В тени Гоголя (Синявский) - страница 9

"Еще с самых времен прошлых, с самых лет почти непонимания, я пламенел неугасимою ревностью сделать жизнь свою нужною для блага государства, я кипел принести хотя малейшую пользу. Тревожные мысли, что я не буду мочь, что мне преградят дорогу, что не дадут возможности принести ему малейшую пользу, бросали меня в глубокое уныние. Холодный пот проскакивал на лице моем при мысли, что, может быть, мне доведется погибнуть в пыли, не означив своего имени ни одним прекрасным делом, - быть в мире и не означить своего существования, - это было для меня ужасно. Я перебирал в уме все состояния, все должности в государстве и остановился на одном. На юстиции. Я видел, что здесь работы будет более всего, что здесь только я могу быть благодеянием, здесь только буду истинно полезен для человечества. Неправосудие, величайшее в свете несчастие, более всего разрывало мое сердце"...

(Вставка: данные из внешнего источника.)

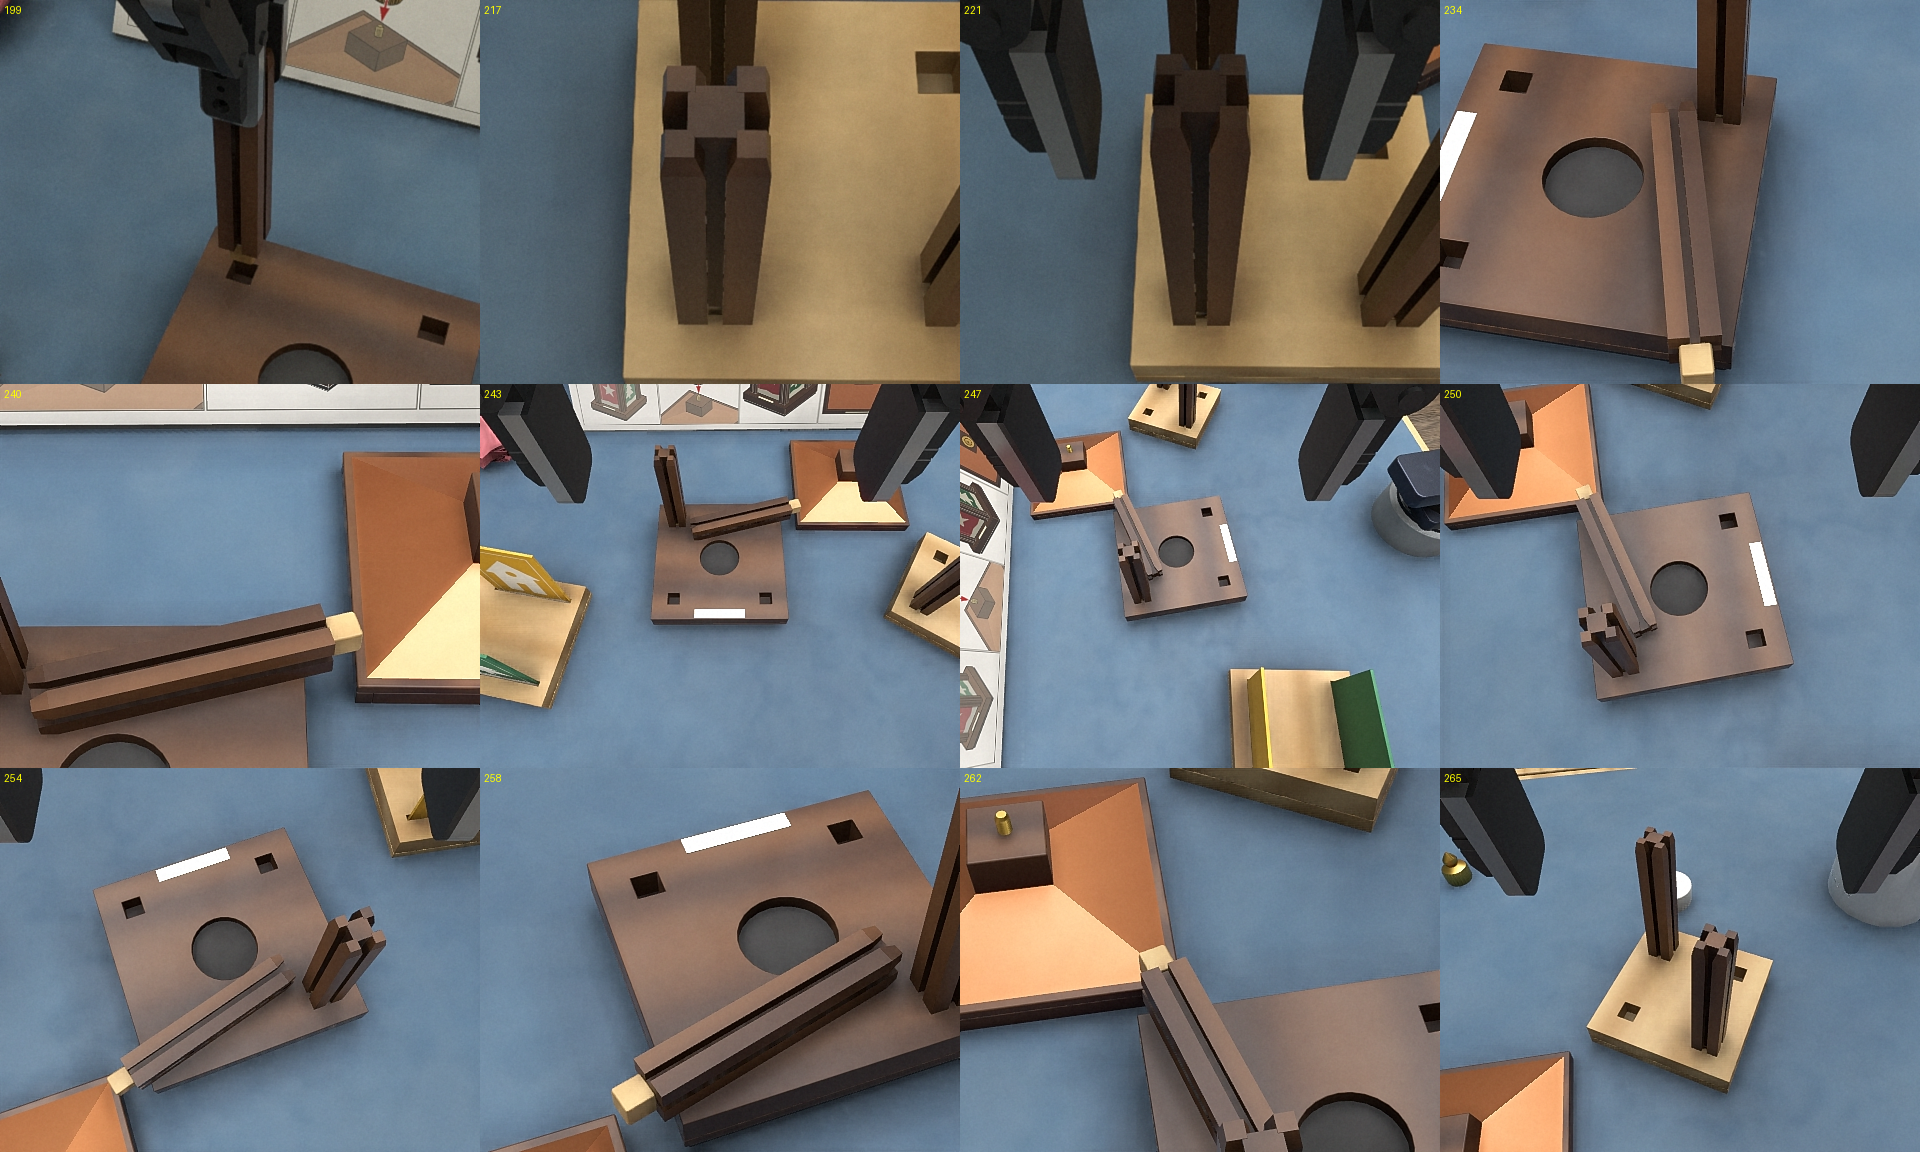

...Что-то непонятное двигало пером моим, какая-то невидимая сила натолкнула меня, предчувствие вошло в грудь мою, что вы не почтете ничтожным мечтателем того, который около трех лет непреложно держится одной цели и которого насмешки, намеки более заставят укрепнуть в предположенном начертании".

Это "что-то непонятное", "какая-то невидимая сила" - в тех же буквально выражениях - двигали пером и душою Гоголя до конца его дней.

Сперва мы умненько посмеиваемся, не веря, чтобы это серьезно, чтобы гениальный писатель в расцвете славы вздумал вернуться к детской игре в чиновники, над которыми сам же потешался в своей бессмертной комедии, и пробуем спорить с Гоголем, втолковывая, что его "Ревизор" бесконечно полезнее всех этих душеспасительных выборок (как он это не понял - уму непостижимо!). Потом, при виде, с какою опустошающей страстью въелась в него эта польза, пожрав все прежние замыслы, и дар, и право на творчество, коль скоро оно не означено рубцами утилитарной морали, вас охватывает отчаяние за Гоголя-художника, принесенного Гоголем в жертву помраченному резонерству. (В детстве еще была из XIX века открытка: Гоголь в припадке безумия сжигает "Мертвые Души", в то время как у него за спиной Муза или, может быть, Гений, отворотясь, рыдает, не в силах ничем уже помочь своему подопечному.)

Однако по мере знакомства с его убийственной книгой и кругом настроений и мыслей, ее вызвавших из-под земли, к вам закрадывается сомнение, что Гоголь, возможно, был по-своему не так уж неправ в стремлении к нравственным целям, к прямому внесению доброго слова в сердца и далее, в современное общество, в историю, минуя, если понадобится ради такого дела, художественные каналы. Было бы, конечно, желательнее, чтобы ход его рассуждений не вредил его литературным успехам. Так ведь и Гоголю это было желательнее, и он издал "Переписку" как вынужденное и, я бы сказал, пожарное мероприятие, в условиях предсмертной горячки и проигрыша с "Мертвыми Душами", сжигавшимися совсем не потому и не так, как нарисовано в детской открытке... Словом, непредвзято входя в истинное его положение, убеждаешься мало-помалу, что выводы, к которым пришел он, если и не вполне справедливы, то субъективно необходимы, естественны, порожденные всей внешней и внутренней ситуацией Гоголя, грешащего скорее излишней логичностью, чем каким-либо недомыслием. В итоге проклятая книга вас засасывает и настраивает на свою колею; вы начинаете ей подпадать, поддаваться - нет, не очарованию, ибо вся манера и слог здесь более отвращают и вся душа терзается и протестует, пока вы в нее вчитываетесь, - но обнаруженному в ней здравому смыслу, элементарной понятности, трогающей за живое читателя тем сильнее, прямо сказать, когда он русский по духу.